As regular readers of this blog know, I’m not a big fan of self-promotion. Personally, I just want to write, try to sell stories and novels, and that’s it. Unfortunately, in this digital day and age, you can’t do that.
I knew I’d eventually need a website but kept putting it off. Finally, about a year and a half ago, I broke down and realized I just needed to do it, jump in with both feet.
Only I didn’t want to spend money (who does?). After all, what would I be spending money on exactly? It wasn’t like I had a book to promote. Hell, I hadn’t sold a story in over a year, so I had nothing to promote on that end either.
But still, that inevitable hyphenated word: web-presence.
I started out with Blogger. I liked the setup. Stayed with that for a few weeks. Thought I'd be happy.
Then I came across WordPress. I liked that setup even better. It made it look less like a blog and more like a website … while still being a blog. So I switched over.
In the back of my mind I always knew I wanted to have an actual website, my own domain, all of that. I had even considered buying a domain through WordPress, which would have been cheap, but I still would have been hosted by WordPress. Which meant I was limited in what I could and could not do without having to pay an upgrade.
And then this Norton deal came along, and Joe Konrath was telling me about this whole self-employment tax, how the government is basically going to try to screw me out of as much money as possible, so I had to be sure to write off every single thing that could be construed as a business expense, keep the receipts, keep logs, etc.
(Which I’ve dutifully been doing, thank you very much.)
And then I thought, shit, I jumped in with two feet before, why not do it again?
So I found hosting, bought a domain, and now here we are.
I could have gone many different routes with this website. I could have had just a nice shiny site created professionally. Trust me, I was tempted. There are some web designers out there that I absolutely adore. Their sites come off looking so clean and crisp and fresh.
But, for the most part, they remain static.
They get updated every once in awhile.
There might be a link to the writer’s blog, where the visitors are ferried away to yet another site, mostly to Blogger which is – surprise, surprise – free.
So that’s where most of the visitors, in my mind at least, end up.
At the free blog, the one the author updates regularly, and not to main website, the one that author is paying a pretty penny to keep maintained.
See where I’m going with this?
My philosophy with having a website is that readers and visitors or whoever can come across it and see that it’s fresh, updated, coherent. That’s where they come and that’s where they keep returning (hopefully).
Not to a website that hasn’t been updated in six months.
Not to a website that has links that are outdated and lead absolutely nowhere.
Not to a website that leads to another website that leads to another website that leads to another website.
(Okay, I'm exaggerating with that last one, sorry.)
Not that there’s anything wrong with any of those scenarios, of course, but that’s just not what I’m going for here.
You see, I’ve come to understand lurker are quite lazy.
They don’t like working for what they want.
They don’t like clicking on more links than they have to.
So if they come to a writer’s website and see a static page, they might happen to notice the link on the sidebar that directs them to that writer’s blog or LiveJournal or whatever.
Nine times out of ten, that person will probably click on that link.
Then again, they might decide it just isn’t worth it, that they’re much too busy, and go elsewhere.
I wanted this website – this fabulous www.robertswartwood.com – to be the one-stop place for all things me.
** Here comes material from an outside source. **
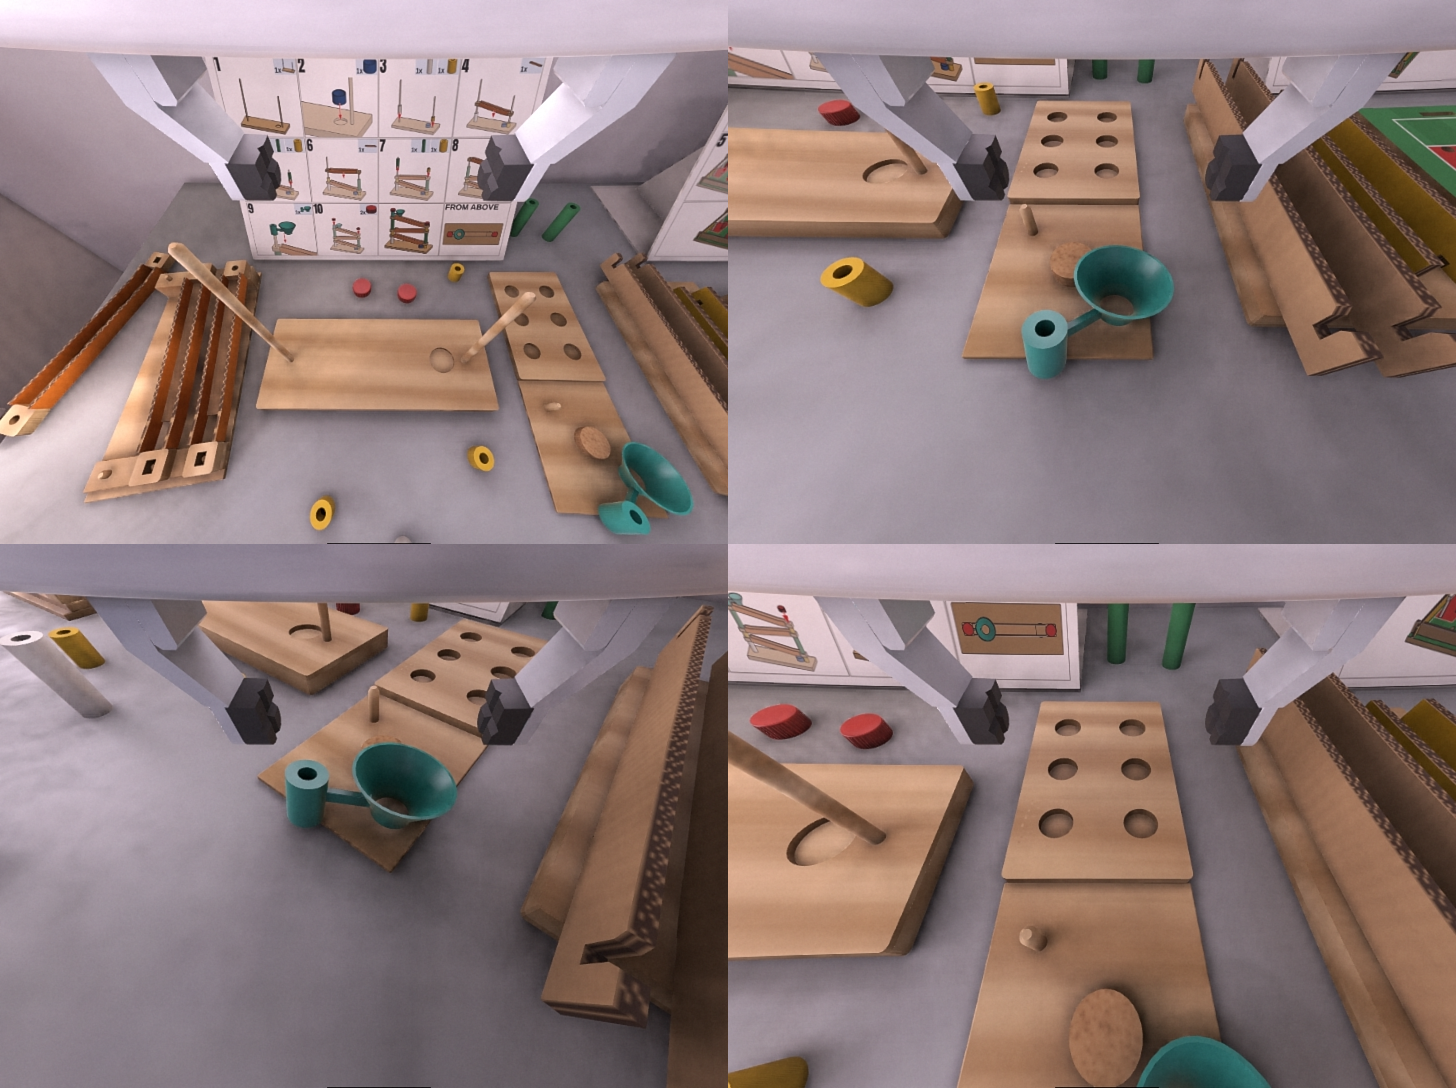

My hope is to update regularly, at least once a week if not more. I keep the Announcements box at the top of the sidebar, and you’d be amazed how many more links are clicked there than anywhere else on the website. I also plan to expand the Hint Fiction page (with what, I’m not sure yet, but as the weeks and months lead up to the eventual release of the anthology, it will definitely be going through some changes).
Are there things I’d like to do with this website that I can’t do right now?
Of course.
But I’m not a web designer. I can barely understand HTML code. To even get a hint I'd have to read one of those HTML for dummies for dummies for dummies.
And I don't know if that book's even exists.
Hmm -- maybe there's my next book idea ...
(Oh, and the picture? We're turtle-sitting for friends. His name is Franklin. He's not mutant, nor is he a ninja, but he is pretty friggin cool. Cowabunga, dude!)